Junling Ma, David Earn (2006)

The well-known formula for the final size of an epidemic was published by Kermack and McKendrick in 1927. Their analysis was based on a simple susceptible-infected-recovered (SIR) model that assumes exponentially distributed infectious periods. More recent analyses have established that the standard final size formula is valid regardless of the distribution of infectious periods, but that it fails to be correct in the presence of certain kinds of heterogeneous mixing (e.g., if there is a core group, as for sexually transmitted diseases).
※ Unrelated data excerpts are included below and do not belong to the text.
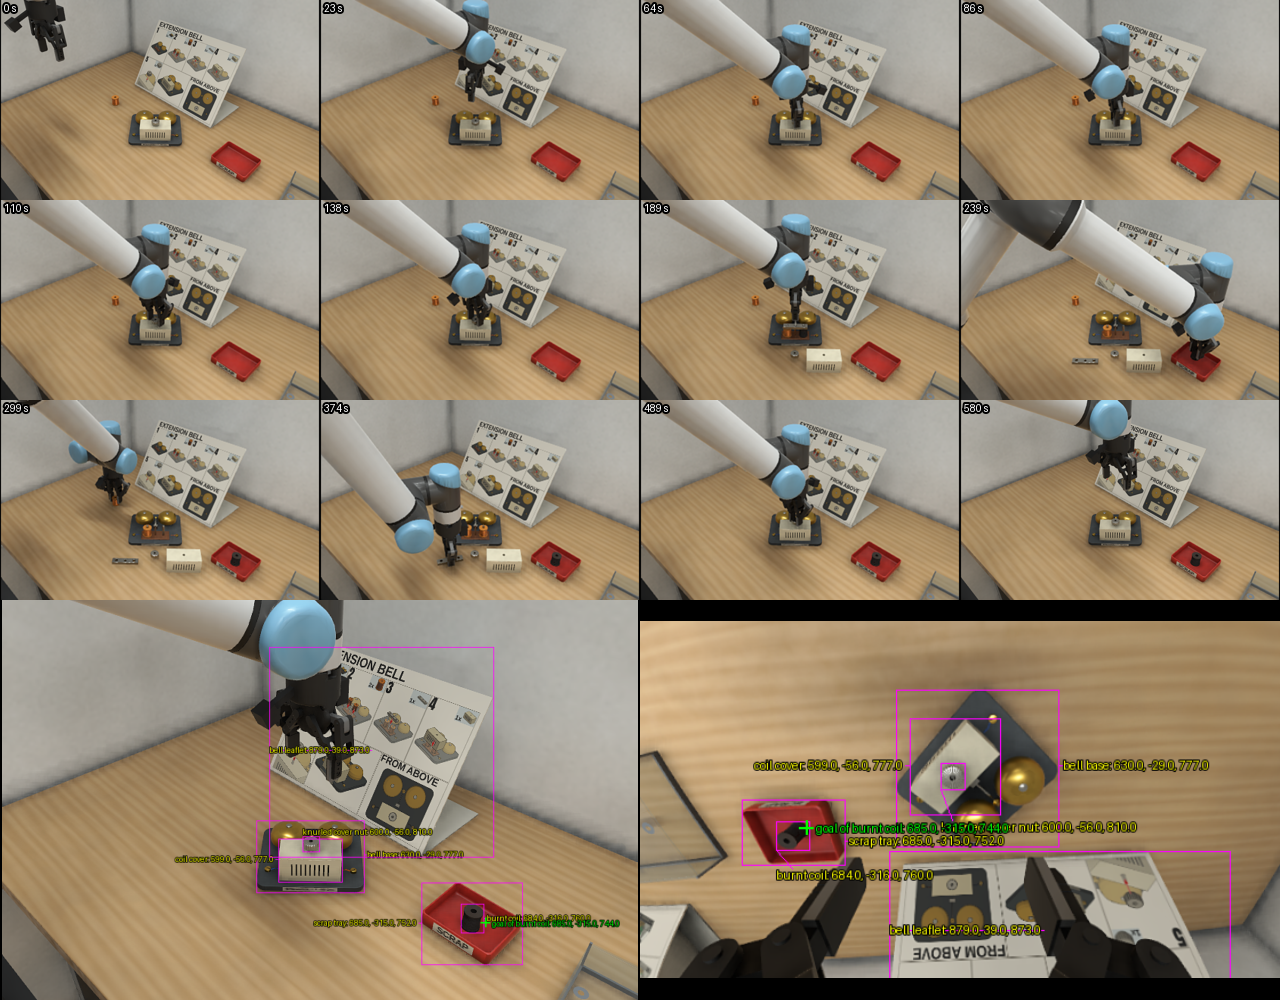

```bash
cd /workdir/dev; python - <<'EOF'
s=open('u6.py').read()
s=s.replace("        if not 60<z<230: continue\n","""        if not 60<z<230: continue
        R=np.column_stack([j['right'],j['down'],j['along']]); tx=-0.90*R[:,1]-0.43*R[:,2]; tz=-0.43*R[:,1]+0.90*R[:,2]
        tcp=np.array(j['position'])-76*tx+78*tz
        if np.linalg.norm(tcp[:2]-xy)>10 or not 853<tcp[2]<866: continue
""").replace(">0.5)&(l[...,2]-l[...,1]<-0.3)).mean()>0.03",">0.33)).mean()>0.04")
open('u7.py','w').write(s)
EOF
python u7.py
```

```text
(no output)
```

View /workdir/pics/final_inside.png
We review previous work and establish more general conditions under which Kermack and McKendrick's formula is valid. We show that the final size formula is unchanged if there is a latent stage, any number of distinct infectious stages and/or a stage during which infectives are isolated (the durations of each stage can be drawn from any integrable distribution). We also consider the possibility that the transmission rates of infectious individuals are arbitrarily distributed—allowing, in particular, for the existence of super-spreaders—and prove that this potential complexity has no impact on the final size formula. Finally, we show that the final size formula is unchanged even for a general class of spatial contact structures. We conclude that whenever a new respiratory pathogen emerges, an estimate of the expected magnitude of the epidemic can be made as soon the basic reproduction number ℝ0 can be approximated, and this estimate is likely to be improved only by more accurate estimates of ℝ0, not by knowledge of any other epidemiological details.